As this feeling became stronger I wanted to get away, back to my own room. I wondered what would happen to me if I fainted in this room among all these musty relics of the past, as I had in Hagar’s house.
” I must go now,” I said. ” It has been interesting.”
She held out her hand to me as though I were an acquaintance who had made a formal call.
” Do come again,” she said.
Gabriel and Friday were constantly in my thoughts. I was still hoping that one day Friday would come back to me. I simply could not bear to think that he was dead. But there was one matter which surprised me; although I remembered so vividly the occasion of my meeting with Gabriel, I had to concentrate to remember exactly what he looked like.
I reproached myself for this because in some ways it seemed disloyal; and yet, deep in my secret thoughts, I knew that although we had been husband and wife, Gabriel and I had been almost strangers in some respects.
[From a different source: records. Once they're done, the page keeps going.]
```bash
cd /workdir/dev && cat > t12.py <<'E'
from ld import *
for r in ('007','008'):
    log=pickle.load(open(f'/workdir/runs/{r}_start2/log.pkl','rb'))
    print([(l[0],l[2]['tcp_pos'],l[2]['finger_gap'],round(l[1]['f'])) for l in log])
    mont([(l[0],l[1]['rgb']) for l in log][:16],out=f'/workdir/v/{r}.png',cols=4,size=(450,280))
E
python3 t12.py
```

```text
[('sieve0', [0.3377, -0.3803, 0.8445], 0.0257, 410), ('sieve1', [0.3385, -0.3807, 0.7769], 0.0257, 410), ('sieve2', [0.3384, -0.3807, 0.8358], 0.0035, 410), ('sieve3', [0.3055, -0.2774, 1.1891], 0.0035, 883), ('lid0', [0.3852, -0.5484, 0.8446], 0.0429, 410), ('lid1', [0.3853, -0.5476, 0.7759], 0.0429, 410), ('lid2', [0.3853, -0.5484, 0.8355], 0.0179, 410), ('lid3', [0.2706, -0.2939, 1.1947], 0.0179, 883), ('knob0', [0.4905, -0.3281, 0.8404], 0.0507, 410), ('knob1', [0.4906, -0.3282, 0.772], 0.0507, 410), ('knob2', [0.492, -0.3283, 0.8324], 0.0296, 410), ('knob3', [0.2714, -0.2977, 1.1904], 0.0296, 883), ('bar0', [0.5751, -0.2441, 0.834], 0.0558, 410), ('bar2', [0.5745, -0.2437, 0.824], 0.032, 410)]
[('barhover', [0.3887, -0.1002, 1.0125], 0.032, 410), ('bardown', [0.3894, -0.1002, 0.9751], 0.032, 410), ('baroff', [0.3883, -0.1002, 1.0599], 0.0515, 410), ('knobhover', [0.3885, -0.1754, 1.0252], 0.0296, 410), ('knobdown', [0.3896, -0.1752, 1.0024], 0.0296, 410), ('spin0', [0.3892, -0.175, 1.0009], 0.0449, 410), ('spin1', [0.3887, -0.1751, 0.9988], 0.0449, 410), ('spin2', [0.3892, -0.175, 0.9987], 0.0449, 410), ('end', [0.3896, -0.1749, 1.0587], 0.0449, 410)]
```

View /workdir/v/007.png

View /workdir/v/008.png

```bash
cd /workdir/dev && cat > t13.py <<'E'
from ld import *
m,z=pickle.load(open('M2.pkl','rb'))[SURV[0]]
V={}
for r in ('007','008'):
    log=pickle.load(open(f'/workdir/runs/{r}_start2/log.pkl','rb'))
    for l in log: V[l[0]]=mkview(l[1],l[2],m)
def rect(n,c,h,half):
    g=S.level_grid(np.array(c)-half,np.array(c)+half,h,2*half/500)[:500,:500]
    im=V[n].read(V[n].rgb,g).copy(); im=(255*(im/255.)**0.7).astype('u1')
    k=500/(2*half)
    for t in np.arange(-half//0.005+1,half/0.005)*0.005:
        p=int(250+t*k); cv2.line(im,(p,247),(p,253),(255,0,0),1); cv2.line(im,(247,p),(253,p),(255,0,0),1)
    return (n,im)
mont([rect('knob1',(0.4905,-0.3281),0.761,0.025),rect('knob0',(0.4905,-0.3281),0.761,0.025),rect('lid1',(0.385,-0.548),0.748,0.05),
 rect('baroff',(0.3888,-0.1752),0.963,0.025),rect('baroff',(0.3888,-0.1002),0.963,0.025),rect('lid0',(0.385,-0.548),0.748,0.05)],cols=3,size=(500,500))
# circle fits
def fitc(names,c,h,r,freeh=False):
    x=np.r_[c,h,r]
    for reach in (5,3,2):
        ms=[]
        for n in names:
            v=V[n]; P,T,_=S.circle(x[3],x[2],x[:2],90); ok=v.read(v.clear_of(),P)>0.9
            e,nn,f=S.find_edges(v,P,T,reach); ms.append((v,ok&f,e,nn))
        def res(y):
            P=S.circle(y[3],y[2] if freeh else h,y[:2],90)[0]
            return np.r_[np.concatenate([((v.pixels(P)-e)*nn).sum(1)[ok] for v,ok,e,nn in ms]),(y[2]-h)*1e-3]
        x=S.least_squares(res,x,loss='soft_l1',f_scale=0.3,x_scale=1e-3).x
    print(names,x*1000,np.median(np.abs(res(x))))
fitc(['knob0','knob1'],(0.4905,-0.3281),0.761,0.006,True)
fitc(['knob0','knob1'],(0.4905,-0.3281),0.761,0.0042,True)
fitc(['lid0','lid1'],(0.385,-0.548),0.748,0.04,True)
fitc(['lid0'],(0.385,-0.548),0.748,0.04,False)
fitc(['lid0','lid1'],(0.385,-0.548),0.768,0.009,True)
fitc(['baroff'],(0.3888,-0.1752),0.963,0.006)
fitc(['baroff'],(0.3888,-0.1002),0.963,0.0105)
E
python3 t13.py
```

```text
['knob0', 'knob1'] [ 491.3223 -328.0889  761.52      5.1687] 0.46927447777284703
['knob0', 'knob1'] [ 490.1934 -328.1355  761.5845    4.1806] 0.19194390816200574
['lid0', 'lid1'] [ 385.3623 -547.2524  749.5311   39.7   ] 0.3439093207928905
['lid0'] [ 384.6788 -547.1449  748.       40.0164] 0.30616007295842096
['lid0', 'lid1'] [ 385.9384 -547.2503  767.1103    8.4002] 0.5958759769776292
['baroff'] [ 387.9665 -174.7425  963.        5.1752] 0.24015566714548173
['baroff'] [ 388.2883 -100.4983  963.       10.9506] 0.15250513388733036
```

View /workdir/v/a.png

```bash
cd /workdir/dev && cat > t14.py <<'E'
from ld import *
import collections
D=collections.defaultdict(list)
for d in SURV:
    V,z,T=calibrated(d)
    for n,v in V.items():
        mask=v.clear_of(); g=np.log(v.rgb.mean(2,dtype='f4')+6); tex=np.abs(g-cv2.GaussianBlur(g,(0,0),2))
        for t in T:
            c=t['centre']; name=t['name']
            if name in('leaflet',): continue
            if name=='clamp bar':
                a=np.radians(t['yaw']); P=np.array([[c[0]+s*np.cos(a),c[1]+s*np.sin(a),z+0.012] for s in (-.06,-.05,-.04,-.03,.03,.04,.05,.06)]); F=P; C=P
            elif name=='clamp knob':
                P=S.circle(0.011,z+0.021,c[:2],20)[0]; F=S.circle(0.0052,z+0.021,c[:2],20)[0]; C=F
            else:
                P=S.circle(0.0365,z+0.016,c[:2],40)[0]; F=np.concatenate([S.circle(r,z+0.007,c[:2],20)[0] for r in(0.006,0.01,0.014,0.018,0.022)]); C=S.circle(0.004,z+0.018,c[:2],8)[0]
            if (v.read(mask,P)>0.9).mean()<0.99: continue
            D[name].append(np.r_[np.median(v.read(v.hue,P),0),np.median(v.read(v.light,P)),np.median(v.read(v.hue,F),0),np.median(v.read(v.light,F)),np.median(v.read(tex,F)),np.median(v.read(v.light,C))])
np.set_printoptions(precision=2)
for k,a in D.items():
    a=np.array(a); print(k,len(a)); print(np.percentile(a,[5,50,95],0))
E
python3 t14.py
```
Each day some revealing action had betrayed to me the fact that I had a great deal to learn about him. I told myself that this was due to an innate reticence in his nature. But was this so? I had been fond of Gabriel; I had missed him deeply; but what did I miss?
Was it a friend rather than a lover?
Now I carried Gabriel’s child and I believed that when I held my baby in my arms I should be happy. Already I loved my child and the force of my emotion was teaching me that the feeling I had had for Gabriel was shallow compared with this new love. I longed for the spring as I never had before because, with the coming of spring, my baby would be born. But there were many dark days between me and that happy time.
The weather had set in damp and, even when the rain ceased, the mist was with us. It crept into the house like a grey ghost, and shut out the view from the windows. I liked to walk whenever possible, and I did not mind the rain for it was not cold yet and was that gentle damp which came from the south and which put a soft bloom on the skin. I felt very well, only impatient of the dragging of time.
I was delighted when I noticed for the first time the lines of green in the brown fields on the Kelly Grange land. The young wheat was pushing through the earth: the promise of a new year and a reminder that spring was on its way. My baby was due to be born in March and this was November. Four more months to wait.